The Federal Reserve is also...the primary federal supervision of state-member banks, sharing supervisory responsibilities with state supervisory agencies." (Kohn, 2008) Presently more than 870 state member banks hold assets totaling more than $1.5 trillion which represents approximately twelve percent of all commercial banks by number and approximately fourteen percent of all commercial bank assets. (Kohn, 2008; paraphrased) the Federal Reserve holds responsibility for consumer protection in the financial services sector which includes but is not limited to: "...writing and interpreting regulations to carry out many of the major consumer protection laws; reviewing bank compliance with regulations; investigation complaints from the public about compliance with consumer protection laws, and conducting community development activities." (Kohn, 2008; 1) Kohn addresses the "condition of banking supervised by the Federal Reserve and states that "bank holding companies (BHCs) experienced substantial deterioration in asset quality and earnings, largely attributable to the effects of the slowing residential housing market on the quality of mortgage and construction loans. The sharp rise in subprime delinquencies, moreover, adversely affected the securitization market and placed strains on the liquidity and capital of some of the largest BHCs as these institutions brought off-balance sheet exposures onto their books. Many of these institutions also recognized significant valuation write-downs on assets affected by this market volatility." (Kohn, 2008; 1)

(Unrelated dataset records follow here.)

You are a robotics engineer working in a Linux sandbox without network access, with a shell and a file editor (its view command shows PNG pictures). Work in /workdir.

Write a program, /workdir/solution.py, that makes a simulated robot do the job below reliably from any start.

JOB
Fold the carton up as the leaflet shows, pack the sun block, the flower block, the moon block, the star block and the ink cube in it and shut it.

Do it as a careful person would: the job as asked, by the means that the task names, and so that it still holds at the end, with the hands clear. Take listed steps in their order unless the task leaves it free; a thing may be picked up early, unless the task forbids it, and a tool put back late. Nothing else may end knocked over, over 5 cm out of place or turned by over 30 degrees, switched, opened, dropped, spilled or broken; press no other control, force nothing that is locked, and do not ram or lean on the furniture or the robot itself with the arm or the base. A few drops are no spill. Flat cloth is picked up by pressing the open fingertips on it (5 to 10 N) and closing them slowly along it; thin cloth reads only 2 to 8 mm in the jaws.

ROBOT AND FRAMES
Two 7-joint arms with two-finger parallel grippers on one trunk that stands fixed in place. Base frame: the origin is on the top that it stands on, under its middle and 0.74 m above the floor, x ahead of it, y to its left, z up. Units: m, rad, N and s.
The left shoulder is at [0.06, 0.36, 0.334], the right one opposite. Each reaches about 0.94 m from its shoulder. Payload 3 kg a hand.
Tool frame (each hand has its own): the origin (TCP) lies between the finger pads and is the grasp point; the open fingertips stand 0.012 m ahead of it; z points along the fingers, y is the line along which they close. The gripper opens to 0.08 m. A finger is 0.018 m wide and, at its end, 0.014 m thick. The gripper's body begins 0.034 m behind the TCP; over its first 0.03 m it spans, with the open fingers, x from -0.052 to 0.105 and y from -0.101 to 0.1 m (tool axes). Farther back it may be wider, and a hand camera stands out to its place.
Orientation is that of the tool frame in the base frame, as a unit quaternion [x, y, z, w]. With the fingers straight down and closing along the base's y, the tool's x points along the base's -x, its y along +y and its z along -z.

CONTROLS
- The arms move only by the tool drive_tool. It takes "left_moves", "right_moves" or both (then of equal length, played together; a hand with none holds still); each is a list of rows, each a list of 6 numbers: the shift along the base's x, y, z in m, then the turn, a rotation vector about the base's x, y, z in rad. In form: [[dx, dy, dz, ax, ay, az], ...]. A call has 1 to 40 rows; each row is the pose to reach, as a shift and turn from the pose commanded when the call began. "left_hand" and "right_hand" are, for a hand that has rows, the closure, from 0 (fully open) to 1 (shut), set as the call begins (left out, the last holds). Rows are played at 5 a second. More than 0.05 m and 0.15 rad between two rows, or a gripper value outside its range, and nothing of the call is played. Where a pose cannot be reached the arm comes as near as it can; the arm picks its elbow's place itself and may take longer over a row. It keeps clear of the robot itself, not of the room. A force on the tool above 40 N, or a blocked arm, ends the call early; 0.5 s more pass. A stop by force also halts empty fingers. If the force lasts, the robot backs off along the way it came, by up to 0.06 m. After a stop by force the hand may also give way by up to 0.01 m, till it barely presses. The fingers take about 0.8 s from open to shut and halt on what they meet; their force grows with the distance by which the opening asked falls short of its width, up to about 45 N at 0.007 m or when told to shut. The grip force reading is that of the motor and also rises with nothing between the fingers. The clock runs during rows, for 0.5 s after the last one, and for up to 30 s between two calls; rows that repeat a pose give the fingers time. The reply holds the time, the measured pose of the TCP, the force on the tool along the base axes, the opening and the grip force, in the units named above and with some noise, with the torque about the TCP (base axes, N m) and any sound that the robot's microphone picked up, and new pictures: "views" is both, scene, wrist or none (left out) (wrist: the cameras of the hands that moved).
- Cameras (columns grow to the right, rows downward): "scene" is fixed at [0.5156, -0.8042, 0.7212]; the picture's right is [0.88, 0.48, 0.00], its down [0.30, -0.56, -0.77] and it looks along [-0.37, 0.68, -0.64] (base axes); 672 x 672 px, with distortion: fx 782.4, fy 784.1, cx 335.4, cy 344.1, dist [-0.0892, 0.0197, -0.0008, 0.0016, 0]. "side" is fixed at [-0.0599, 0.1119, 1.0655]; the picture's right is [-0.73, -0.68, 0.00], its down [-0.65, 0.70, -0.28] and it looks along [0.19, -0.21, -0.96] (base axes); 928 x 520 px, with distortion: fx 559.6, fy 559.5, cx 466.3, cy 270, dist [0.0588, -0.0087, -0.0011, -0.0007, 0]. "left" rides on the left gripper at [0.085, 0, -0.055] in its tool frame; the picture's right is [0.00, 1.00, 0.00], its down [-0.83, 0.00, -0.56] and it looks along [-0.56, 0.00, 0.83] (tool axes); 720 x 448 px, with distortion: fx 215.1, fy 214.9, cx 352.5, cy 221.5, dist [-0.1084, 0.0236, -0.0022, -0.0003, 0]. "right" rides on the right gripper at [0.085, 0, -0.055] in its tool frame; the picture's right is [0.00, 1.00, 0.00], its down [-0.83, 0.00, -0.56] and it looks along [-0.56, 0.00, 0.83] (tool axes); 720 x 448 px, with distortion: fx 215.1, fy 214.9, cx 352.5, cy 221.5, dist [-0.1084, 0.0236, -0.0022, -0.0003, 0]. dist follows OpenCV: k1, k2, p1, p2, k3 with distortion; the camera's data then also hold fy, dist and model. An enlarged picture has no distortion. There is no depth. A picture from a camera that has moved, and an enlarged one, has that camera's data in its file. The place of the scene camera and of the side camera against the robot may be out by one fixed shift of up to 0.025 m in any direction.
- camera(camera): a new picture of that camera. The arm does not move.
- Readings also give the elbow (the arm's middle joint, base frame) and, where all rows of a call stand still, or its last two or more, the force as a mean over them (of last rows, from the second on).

Kohn states that when the "sizable write-downs and substantially higher provision s for loan losses are combined the result was a weaker profit for the banking holds companies in 2007 third quarter with overall losses stated at over $8 billion in the fourth quarter based on the preliminary data of the regulatory report." As the quality of mortgage loans weakened, "nonperforming assets also increased notably..." (Kohn, 2008) State member bank, according to Kohn "...entered the recent financial disturbance in sound condition, reporting strong earnings through the first half of 2007, and maintaining high capital rations." (2008) However, the state member banks did show an impact in terms of their profitability in the last half of 2007 "as state member banks increased loan loss provisions, reducing the aggregate return on average assets from 1.4% for the full year 2006 to 1.1% for 2007." (Kohn, 2008)

Kohn states in his testimony that the largest challenges to the U.S. banking system has been residential mortgage lending practices as the banking industry has been significantly affected by the "sharp increases in sub-prime mortgage loan delinquencies and foreclosures over the past year..." (Kohn, 2008) Furthermore, an emerging area of difficulty has been the home equity lending in that "as… [END OF PREVIEW]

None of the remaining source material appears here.